In May 2023 the Tories lost their majority on Broadland council, falling from 33 to 21 seats out of a possible 47, and that cost them power. All the other councillors (14 Lib Dems, 8 Labour and 4 Greens) have joined together in a traffic-light coalition, under a Lib Dem leader. The result in Thorpe St Andrew North West was closer than in the October 2022 by-election, but a Labour lead of 48–42 was enough for Labour to take all three seats in the ward.He had done well to get that far in political as well as health terms. The 2019 Guildford borough elections were a disaster for the Conservatives, who crashed from 35 seats on the council to just 9. The Liberal Democrats became the largest party with 17 seats, 15 seats went to the Residents for Guildford and Villages, four to the Guildford Greenbelt Group, two to Labour and one to the Greens.

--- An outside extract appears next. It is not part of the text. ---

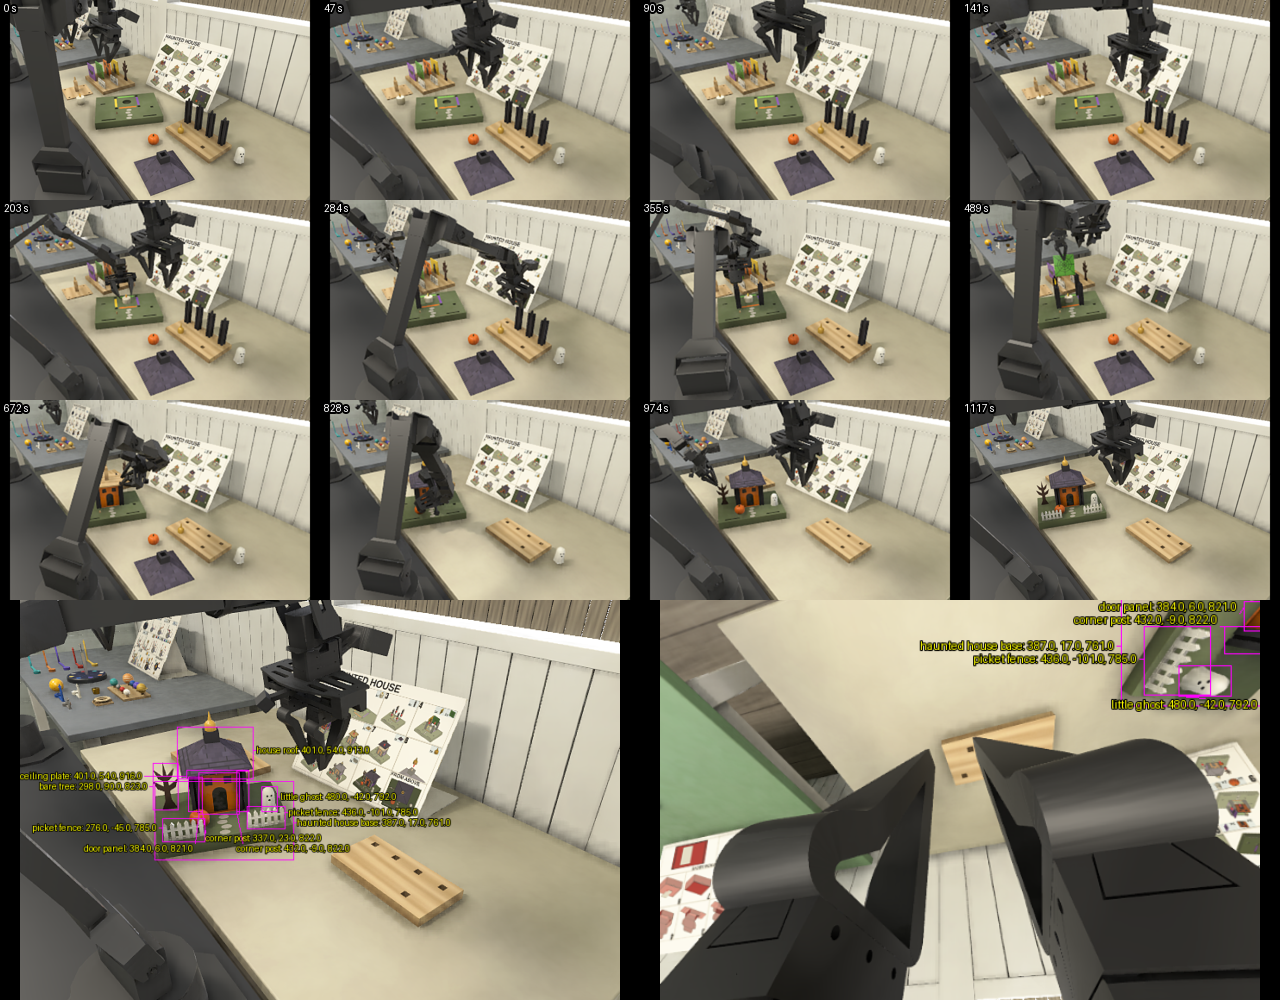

The Lib Dems and the Residents for Guildford and Villages run the council in coalition. This section has been corrected — Littlemore became part of Oxford in 1991, not 1974 as originally stated. Rose Hill and Littlemore Including Portchester. The Saxon Shore fort here, generally identified as Portus Adurni, is located on a promontory at the head of Portsmouth Harbour. It is described as the best-preserved Roman fort north of the Alps, with nearly all of the Roman outer walls and bastions still standing today. Some of the space within the fort is now occupied by a Norman castle, which was a frequent destination for English kings from Henry II onwards. Portchester was a regular embarkation point for English armies looking for a fight with the French; as late as the Napoleonic Wars, over 7,000 French prisoners of war were incarcerated here.

Unlike in Oxford earlier, there is no crossover between the county and borough by-election candidates in Tamworth. For Belgrave ward the defending Conservative is Paul Thompson. The Labour candidate is Craig Adams, who stood for the council last year in Mercian ward. Charlie Taylor is standing as an independent candidate, and the ballot paper is completed by Adam Bayliss for the Greens and Ian Cooper for Reform UK. Counting for both Tamworth by-elections will take place on Friday morning. Watling South The outgoing councillor Jim Sadler, who passed away in May at the age of 71, was in his first term on the council. He had come to south Wales in the 1980s after previously working in London as a Fleet Street printer, and in his short time on the council he had been working on the resurrection of the bowls club in Oakdale. Sadler had previously left politics to his wife Carol, who represented this ward as a Labour councillor from 1995 to 1999 and was the first mayor of the modern Caerphilly council.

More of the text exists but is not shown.